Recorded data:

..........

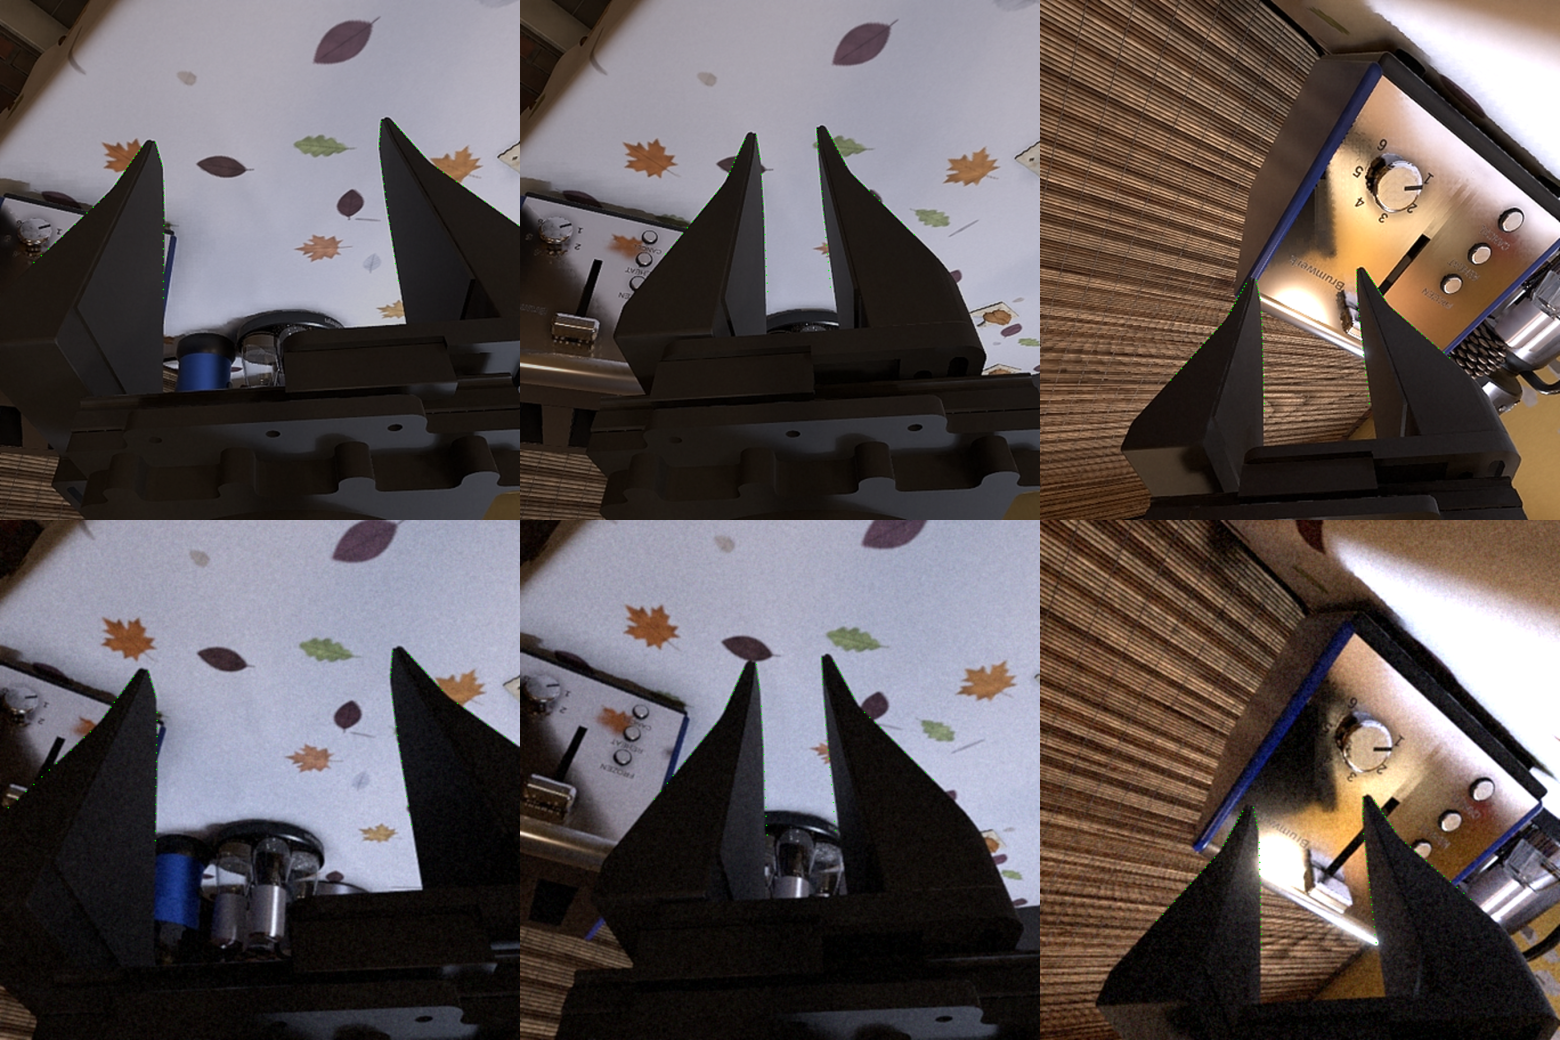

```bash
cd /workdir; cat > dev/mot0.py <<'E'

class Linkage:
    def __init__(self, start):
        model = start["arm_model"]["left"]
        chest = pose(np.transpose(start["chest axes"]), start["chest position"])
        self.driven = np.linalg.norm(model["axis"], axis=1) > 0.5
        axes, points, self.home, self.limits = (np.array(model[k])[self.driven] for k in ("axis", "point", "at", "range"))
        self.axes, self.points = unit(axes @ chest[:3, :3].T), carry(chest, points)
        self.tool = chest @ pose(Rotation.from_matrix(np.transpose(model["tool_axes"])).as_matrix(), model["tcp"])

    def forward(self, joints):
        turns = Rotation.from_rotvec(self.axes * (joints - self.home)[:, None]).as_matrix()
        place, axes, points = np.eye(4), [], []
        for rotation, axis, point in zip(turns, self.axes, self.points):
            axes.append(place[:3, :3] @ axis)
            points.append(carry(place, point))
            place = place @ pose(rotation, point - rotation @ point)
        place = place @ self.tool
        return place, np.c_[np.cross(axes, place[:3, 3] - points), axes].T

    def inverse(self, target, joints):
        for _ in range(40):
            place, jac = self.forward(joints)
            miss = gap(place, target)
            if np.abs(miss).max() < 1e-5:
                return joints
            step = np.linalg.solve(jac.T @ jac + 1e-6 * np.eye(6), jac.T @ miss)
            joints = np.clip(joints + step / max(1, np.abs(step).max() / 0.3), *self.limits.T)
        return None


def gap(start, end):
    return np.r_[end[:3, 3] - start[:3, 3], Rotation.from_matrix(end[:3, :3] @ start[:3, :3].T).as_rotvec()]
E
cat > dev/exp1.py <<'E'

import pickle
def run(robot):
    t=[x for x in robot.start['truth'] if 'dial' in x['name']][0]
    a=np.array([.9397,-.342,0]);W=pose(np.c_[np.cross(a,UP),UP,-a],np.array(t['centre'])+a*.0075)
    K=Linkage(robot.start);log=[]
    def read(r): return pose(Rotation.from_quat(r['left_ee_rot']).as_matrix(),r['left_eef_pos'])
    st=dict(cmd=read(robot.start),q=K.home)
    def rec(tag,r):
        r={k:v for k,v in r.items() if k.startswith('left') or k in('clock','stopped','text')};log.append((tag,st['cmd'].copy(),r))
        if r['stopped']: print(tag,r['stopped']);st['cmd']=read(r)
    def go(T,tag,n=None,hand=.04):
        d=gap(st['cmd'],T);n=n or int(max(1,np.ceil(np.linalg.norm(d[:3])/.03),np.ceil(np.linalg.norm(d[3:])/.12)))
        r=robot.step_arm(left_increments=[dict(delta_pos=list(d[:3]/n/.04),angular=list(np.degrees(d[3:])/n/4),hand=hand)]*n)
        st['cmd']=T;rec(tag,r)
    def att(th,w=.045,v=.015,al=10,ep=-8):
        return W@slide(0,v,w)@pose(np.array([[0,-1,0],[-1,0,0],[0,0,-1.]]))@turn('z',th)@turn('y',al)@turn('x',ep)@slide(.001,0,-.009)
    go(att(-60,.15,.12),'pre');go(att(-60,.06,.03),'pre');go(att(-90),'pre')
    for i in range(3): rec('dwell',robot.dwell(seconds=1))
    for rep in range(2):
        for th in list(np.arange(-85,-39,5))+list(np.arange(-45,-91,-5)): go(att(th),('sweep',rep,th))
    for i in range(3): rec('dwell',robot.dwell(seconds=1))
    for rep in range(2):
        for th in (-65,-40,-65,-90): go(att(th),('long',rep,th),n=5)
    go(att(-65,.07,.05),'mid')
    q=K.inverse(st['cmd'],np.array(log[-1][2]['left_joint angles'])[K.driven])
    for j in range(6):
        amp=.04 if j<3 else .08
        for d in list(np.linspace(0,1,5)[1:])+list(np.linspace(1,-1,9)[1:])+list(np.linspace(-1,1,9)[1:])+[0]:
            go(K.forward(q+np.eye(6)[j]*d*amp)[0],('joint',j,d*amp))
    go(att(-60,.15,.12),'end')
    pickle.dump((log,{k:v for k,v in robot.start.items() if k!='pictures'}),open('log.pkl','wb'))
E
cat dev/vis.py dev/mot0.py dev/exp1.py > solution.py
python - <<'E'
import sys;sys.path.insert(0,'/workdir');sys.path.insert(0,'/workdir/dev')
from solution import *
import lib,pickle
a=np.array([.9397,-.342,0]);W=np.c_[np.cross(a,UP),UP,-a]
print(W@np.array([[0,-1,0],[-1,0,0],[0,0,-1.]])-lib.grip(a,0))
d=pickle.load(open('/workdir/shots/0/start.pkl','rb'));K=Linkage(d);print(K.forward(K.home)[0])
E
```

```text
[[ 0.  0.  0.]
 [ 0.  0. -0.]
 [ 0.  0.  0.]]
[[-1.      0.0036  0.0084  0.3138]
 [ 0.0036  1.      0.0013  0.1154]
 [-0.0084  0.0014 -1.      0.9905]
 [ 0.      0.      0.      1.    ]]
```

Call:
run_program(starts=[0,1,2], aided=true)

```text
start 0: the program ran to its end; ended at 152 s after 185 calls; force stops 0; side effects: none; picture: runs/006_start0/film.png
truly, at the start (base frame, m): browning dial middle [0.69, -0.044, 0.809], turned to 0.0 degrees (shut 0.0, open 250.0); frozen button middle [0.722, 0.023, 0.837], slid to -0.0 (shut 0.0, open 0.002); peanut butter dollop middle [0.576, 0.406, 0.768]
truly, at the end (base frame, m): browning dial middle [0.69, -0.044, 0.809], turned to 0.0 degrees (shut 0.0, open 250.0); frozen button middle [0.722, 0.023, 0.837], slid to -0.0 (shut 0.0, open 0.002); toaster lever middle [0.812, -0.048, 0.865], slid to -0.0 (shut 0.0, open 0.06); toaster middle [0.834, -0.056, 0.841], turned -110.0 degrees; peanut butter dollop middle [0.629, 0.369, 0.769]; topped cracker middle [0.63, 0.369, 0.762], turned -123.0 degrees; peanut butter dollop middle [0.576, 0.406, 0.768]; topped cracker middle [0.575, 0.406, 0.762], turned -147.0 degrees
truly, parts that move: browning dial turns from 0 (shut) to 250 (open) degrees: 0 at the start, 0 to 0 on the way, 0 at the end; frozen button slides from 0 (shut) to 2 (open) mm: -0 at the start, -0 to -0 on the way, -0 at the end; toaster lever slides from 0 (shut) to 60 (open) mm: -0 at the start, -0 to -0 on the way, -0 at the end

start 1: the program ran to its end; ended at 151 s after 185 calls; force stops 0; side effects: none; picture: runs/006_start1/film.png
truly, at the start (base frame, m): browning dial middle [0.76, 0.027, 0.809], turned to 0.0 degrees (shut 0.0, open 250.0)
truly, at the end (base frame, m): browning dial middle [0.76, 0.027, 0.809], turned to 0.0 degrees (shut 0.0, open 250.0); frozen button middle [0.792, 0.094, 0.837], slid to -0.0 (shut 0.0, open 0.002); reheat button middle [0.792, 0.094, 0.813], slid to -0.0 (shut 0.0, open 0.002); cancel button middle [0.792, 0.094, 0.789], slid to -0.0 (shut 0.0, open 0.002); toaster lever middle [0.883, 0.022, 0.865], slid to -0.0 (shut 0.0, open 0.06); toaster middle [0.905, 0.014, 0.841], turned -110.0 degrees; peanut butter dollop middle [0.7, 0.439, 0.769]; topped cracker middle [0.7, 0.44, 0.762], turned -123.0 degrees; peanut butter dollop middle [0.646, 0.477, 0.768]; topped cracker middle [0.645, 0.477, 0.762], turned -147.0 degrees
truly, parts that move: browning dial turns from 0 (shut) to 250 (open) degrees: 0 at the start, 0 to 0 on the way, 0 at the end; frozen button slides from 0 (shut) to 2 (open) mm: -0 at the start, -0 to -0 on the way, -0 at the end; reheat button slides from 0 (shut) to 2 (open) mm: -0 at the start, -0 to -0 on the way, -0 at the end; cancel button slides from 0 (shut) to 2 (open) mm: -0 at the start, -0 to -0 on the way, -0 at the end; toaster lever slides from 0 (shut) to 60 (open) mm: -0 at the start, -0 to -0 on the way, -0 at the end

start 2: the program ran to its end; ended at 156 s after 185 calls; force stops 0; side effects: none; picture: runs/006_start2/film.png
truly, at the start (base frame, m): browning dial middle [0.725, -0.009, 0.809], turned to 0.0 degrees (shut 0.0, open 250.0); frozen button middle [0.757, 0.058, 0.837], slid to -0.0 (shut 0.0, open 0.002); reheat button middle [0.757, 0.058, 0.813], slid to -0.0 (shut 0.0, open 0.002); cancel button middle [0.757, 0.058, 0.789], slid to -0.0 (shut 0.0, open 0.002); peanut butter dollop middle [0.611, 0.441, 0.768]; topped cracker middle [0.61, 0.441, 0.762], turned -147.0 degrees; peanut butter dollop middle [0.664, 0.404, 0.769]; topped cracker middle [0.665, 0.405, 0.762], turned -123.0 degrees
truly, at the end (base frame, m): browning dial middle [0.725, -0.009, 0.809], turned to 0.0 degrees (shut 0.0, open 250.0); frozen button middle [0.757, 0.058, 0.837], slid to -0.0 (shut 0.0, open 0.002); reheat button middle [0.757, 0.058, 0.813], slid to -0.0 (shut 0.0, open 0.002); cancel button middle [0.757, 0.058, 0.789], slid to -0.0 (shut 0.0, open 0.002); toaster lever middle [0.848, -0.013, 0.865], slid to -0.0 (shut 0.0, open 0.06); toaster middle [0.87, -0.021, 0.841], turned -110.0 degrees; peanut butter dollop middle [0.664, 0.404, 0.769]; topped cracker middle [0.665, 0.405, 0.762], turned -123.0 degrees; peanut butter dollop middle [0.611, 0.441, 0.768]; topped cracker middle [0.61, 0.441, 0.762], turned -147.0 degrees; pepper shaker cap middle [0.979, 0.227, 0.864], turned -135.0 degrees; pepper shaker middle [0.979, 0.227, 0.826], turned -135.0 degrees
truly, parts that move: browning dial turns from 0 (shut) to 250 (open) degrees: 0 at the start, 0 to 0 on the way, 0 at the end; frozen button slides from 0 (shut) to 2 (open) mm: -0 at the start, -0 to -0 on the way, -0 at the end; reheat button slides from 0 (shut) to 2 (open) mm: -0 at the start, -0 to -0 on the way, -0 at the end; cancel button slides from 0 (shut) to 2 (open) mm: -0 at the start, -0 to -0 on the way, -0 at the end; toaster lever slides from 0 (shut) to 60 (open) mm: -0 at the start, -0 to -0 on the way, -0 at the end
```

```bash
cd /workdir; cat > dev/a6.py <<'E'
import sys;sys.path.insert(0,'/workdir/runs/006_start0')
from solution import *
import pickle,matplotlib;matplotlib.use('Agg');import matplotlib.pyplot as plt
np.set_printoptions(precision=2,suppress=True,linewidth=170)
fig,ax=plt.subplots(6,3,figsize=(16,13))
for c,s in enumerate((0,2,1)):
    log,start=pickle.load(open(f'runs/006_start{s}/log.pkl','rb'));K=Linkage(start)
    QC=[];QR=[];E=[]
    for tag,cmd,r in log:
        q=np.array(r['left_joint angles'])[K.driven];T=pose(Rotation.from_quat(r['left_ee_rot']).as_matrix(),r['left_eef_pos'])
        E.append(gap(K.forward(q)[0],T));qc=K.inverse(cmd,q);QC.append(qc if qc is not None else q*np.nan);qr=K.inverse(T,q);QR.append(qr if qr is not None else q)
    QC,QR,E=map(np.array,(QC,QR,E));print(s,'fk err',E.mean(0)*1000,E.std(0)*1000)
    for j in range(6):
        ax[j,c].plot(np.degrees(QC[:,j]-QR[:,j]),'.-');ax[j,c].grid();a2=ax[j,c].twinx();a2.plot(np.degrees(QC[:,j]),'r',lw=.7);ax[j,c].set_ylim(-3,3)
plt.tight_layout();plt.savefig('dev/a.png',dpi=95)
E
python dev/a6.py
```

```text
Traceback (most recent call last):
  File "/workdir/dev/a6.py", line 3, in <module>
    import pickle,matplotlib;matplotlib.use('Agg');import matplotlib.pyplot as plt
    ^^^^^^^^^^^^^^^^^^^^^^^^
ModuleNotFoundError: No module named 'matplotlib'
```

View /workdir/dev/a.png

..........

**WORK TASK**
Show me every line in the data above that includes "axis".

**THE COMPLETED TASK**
        self.driven = np.linalg.norm(model["axis"], axis=1) > 0.5
        axes, points, self.home, self.limits = (np.array(model[k])[self.driven] for k in ("axis", "point", "at", "range"))
        for rotation, axis, point in zip(turns, self.axes, self.points):
            axes.append(place[:3, :3] @ axis)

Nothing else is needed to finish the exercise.